Am Dienstagmittag, dem 17.02.2026, kam es im Einkaufszentrum Jenfeld zu einem alarmierenden Vorfall: Eine giftige Chemikalie trat aus, was zu einer sofortigen Evakuierung des gesamten Gebäudes führte. Die Ursache für die gefährliche Situation war das versehentliche Aufreißen einer Kühlmittelleitung während der Demontage einer alten Klimaanlage. Zwei Frauen, die sich zum Zeitpunkt des Vorfalls im Einkaufszentrum aufhielten, klagten über gesundheitliche Probleme und mussten notärztlich versorgt werden, wobei eine von ihnen sogar ins Krankenhaus gebracht werden musste.
Der Sicherheitsdienst und die Polizei handelten schnell und räumten das Einkaufszentrum vorsorglich, um weitere Gefahren zu vermeiden. Feuerwehrleute waren ebenfalls vor Ort und nahmen das Kältemittel mit einem Bindemittel auf, während sie die betroffenen Räume belüfteten. Nach etwa zwei Stunden konnte das Einkaufszentrum schließlich wieder geöffnet werden, und die Situation wurde unter Kontrolle gebracht. Für weitere Informationen zu diesem Vorfall können Sie den Artikel auf NDR nachlesen.
Gefahren im Umgang mit Chemikalien
Der Vorfall in Jenfeld wirft ein Licht auf die Gefahren, die im Umgang mit Chemikalien und Gefahrstoffen bestehen. Unfälle wie der in Jenfeld sind nicht die einzigen, die in der Vergangenheit dokumentiert wurden. Ein Beispiel ist ein Vorfall in einem Hotel, bei dem eine Mitarbeiterin aufgrund unsachgemäßen Umgangs mit 80%iger Essigsäure Verätzungen an ihren Händen erlitt. Trotz der Verfügbarkeit von weniger aggressiven Reinigungsmitteln wie Zitronensäure verwendete die Mitarbeiterin die gefährliche Substanz, da sie nicht ausreichend über die Auswahl, Gefährdungen und Dosierung von Reinigungsmitteln unterwiesen wurde. Dies zeigt, wie wichtig die richtige Schulung und Unterweisung im Umgang mit Chemikalien ist. Weitere Informationen zu ähnlichen Vorfällen finden Sie auf der Webseite der BGN.
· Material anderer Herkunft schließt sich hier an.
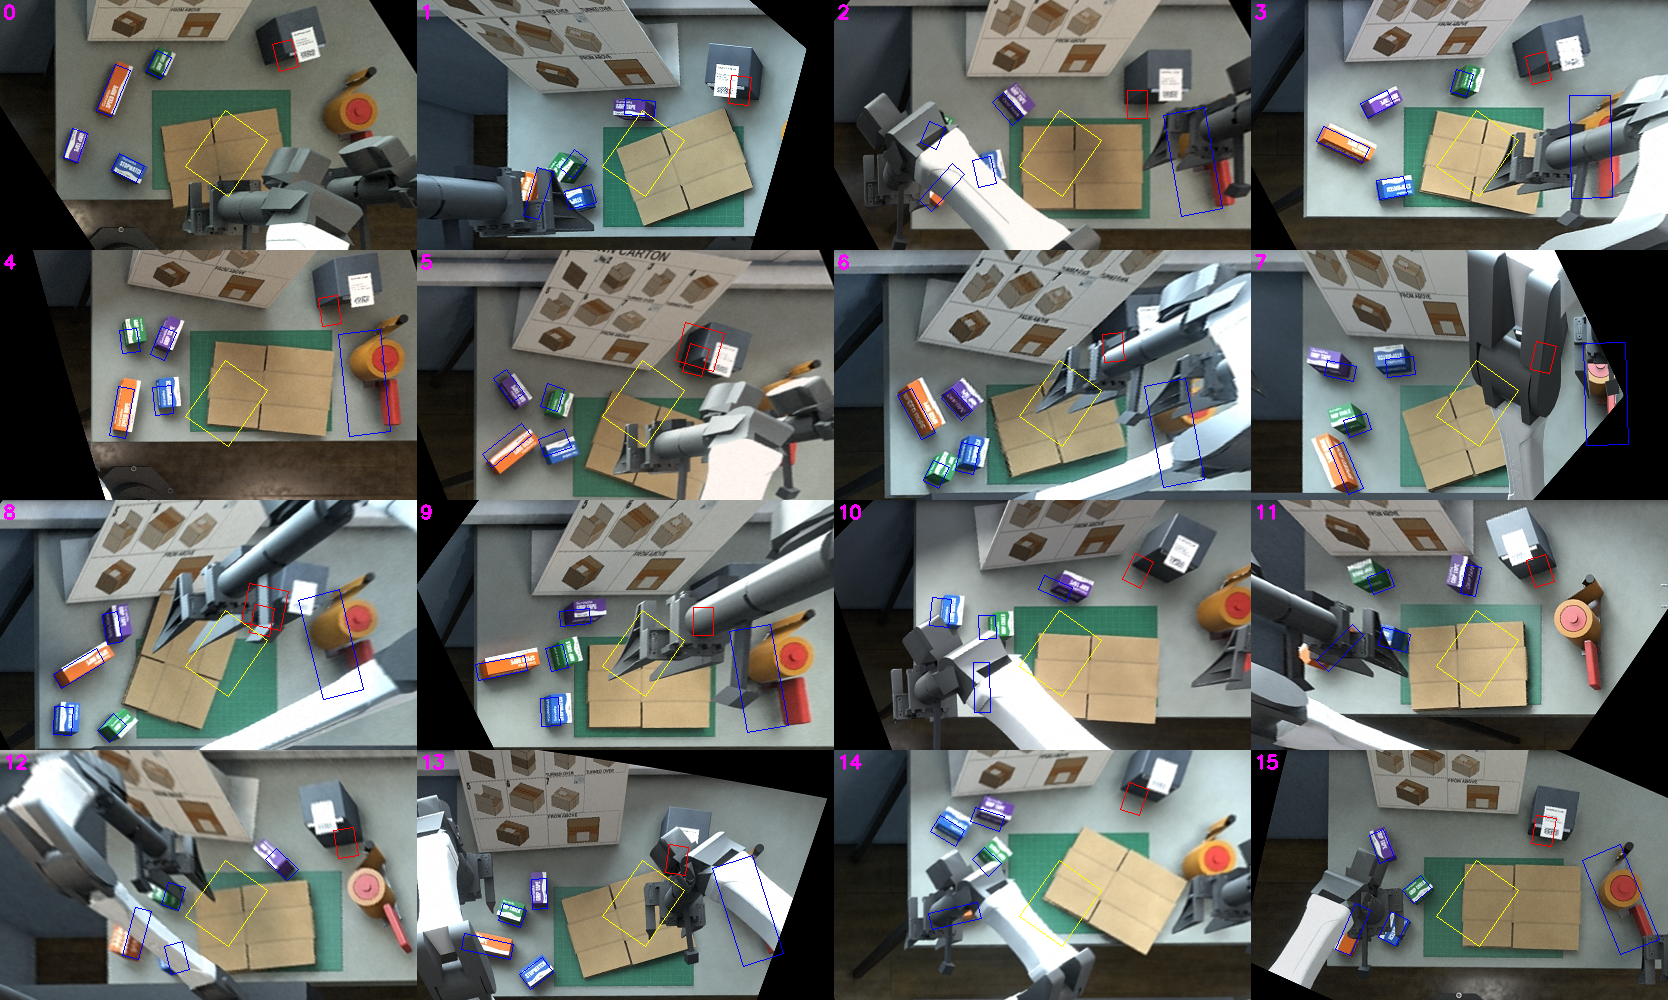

Ein weiterer Vorfall verdeutlicht die Risiken im Umgang mit Reinigungslösungen: Ein Mitarbeiter, der das Milchsystem einer Kaffeemaschine reinigen wollte, verwendete versehentlich ein normales Trinkglas anstelle des üblichen Plastikbechers. Das Glas war zuvor mit Wasser gefüllt und von einem Kollegen benutzt worden, der unwissentlich die Reinigungslösung trank, was zu einer Reizung der Schleimhäute führte. Solche Vorfälle betonen die Notwendigkeit von klaren Verfahren und der richtigen Ausrüstung bei der Arbeit mit Chemikalien.
Prävention und Handlungshilfen
Um solche Unfälle zu vermeiden, bietet die Bundesanstalt für Arbeitsschutz und Arbeitsmedizin (BAuA) praxisbezogene Handlungshilfen an, die den Umgang mit Gefahrstoffen im Betrieb erleichtern. Diese Hilfen umfassen Anleitungen, Checklisten und Schutzleitfäden, die speziell für verschiedene Tätigkeiten, Branchen und Stoffe entwickelt wurden. Sie unterstützen Betriebe dabei, eine Gefährdungsbeurteilung durchzuführen und sicherzustellen, dass die Mitarbeiter angemessen geschult werden und die richtigen Schutzmaßnahmen ergreifen. Diese Handlungshilfen können helfen, kostspielige Arbeitsplatzmessungen zu vermeiden, indem sie standardisierte Arbeitsverfahren vorstellen. Weitere Informationen sind auf der Seite der BAuA zu finden.
Die Ereignisse im Einkaufszentrum Jenfeld unterstreichen die Bedeutung von Sicherheit und Schulung im Umgang mit Chemikalien. Jedes Unternehmen sollte sicherstellen, dass seine Mitarbeiter gut informiert und vorbereitet sind, um Unfälle zu vermeiden und die Gesundheit aller Beteiligten zu schützen.